2013A&A...556A.147M

Observations of polarized radio emission show that large-scale (regular) magnetic fields in spiral galaxies are not fully axisymmetric, but generally stronger in interarm regions. In some nearby galaxies such as NGC 6946 they are organized in narrow magnetic arms situated between the material spiral arms. The phenomenon of magnetic arms and their relation to the optical spiral arms (the material arms) calls for an explanation in the framework of galactic dynamo theory. Several possibilities have been suggested but are not completely satisfactory; here we attempt a consistent investigation. We use a 2D mean-field dynamo model in the no-z approximation and add injections of small-scale magnetic field, taken to result from supernova explosions, to represent the effects of dynamo action on smaller scales. This injection of small scale field is situated along the spiral arms, where star-formation mostly occurs. A straightforward explanation of magnetic arms as a result of modulation of the dynamo mechanism by material arms struggles to produce pronounced magnetic arms, at least with realistic parameters, without introducing new effects such as a time lag between Coriolis force and α-effect.

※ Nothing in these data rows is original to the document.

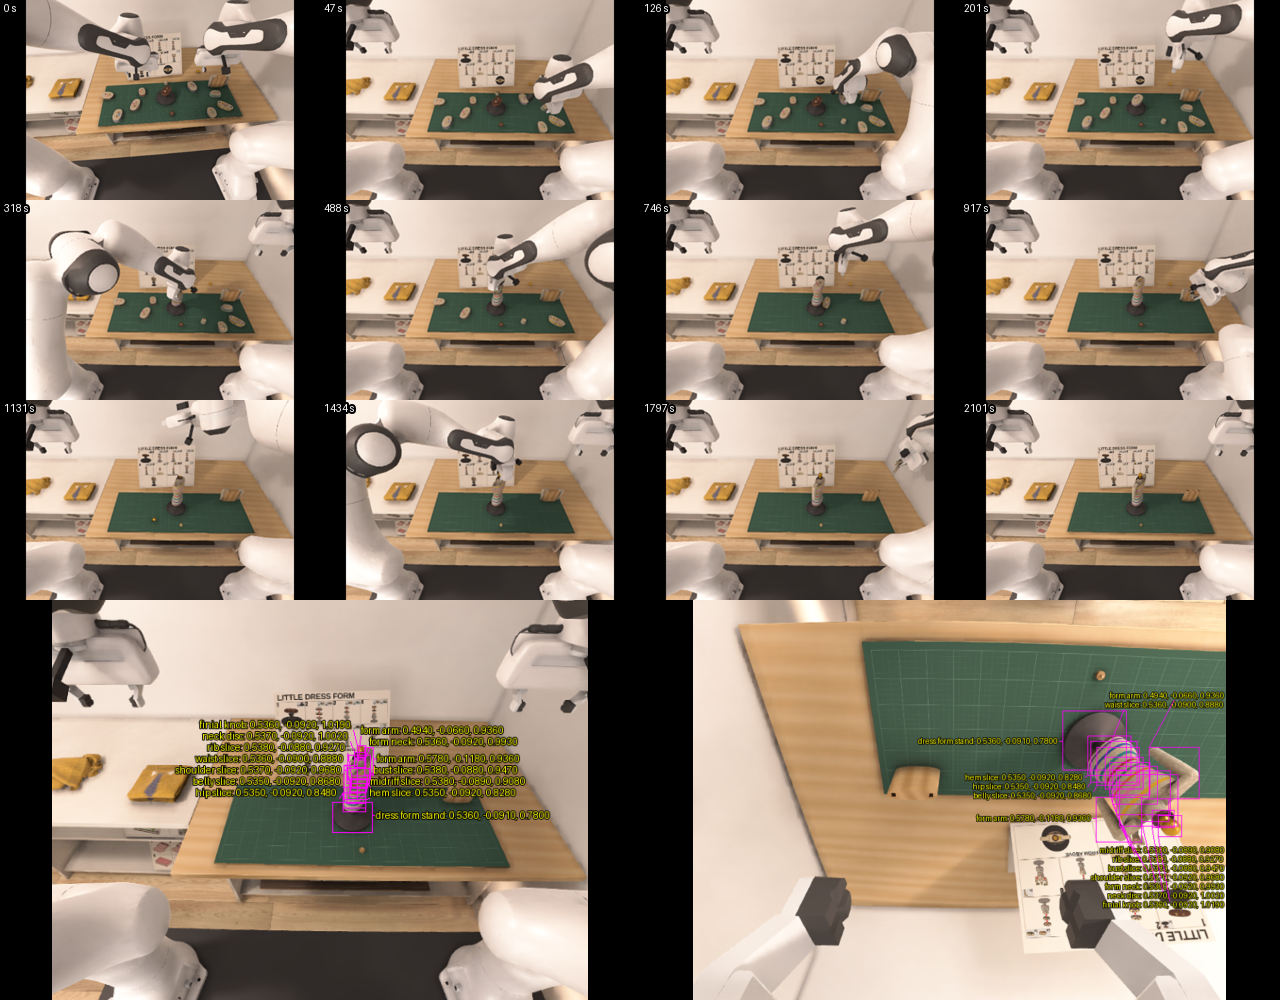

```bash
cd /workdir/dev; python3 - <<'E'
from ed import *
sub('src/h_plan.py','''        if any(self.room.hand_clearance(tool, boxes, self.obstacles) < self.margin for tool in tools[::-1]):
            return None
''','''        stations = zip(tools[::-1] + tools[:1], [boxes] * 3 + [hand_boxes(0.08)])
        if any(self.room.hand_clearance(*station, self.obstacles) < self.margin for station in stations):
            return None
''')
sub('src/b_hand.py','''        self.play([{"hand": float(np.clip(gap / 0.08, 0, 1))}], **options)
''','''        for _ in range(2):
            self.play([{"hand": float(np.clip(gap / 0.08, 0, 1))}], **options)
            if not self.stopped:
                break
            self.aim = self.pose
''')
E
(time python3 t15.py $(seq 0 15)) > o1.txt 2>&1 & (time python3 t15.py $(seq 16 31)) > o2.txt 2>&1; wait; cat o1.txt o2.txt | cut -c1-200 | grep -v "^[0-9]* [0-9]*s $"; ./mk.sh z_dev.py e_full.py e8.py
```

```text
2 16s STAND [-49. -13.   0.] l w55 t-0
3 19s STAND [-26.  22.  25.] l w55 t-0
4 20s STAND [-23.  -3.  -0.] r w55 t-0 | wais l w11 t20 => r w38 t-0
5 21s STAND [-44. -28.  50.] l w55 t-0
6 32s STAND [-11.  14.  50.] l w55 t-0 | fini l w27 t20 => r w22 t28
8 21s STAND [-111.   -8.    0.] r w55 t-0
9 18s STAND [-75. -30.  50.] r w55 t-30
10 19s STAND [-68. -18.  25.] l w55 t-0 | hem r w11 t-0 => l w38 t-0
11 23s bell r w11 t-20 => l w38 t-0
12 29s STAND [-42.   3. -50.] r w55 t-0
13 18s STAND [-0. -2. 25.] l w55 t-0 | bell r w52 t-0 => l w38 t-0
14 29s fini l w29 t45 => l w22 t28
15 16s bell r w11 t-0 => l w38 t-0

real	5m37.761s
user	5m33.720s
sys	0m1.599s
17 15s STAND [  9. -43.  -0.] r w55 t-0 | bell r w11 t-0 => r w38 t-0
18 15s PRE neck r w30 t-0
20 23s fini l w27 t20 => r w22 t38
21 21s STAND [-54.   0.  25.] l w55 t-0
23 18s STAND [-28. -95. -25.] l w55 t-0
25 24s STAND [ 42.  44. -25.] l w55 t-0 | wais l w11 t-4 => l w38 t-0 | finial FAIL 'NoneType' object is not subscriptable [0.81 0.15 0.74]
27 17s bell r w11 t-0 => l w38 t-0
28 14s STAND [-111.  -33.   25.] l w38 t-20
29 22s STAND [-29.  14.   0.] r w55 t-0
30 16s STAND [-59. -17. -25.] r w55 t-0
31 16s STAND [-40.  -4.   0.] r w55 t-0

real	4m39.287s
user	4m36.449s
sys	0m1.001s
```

In contrast, by taking into account explicitly the small-scale magnetic field that is injected into the arms by the action of the star forming regions that are concentrated there, we can obtain dynamo models with magnetic structures of various forms that can be compared with magnetic arms. These are rather variable entities and their shape changes significantly on timescales of a few 100Myr. Properties of magnetic arms can be controlled by changing the model parameters. In particular, a lower injection rate of small-scale field makes the magnetic configuration smoother and eliminates distinct magnetic arms. We conclude that magnetic arms can be considered as coherent magnetic structures generated by large-scale dynamo action, and associated with spatially modulated small-scale magnetic fluctuations, caused by enhanced star formation rates within the material arms.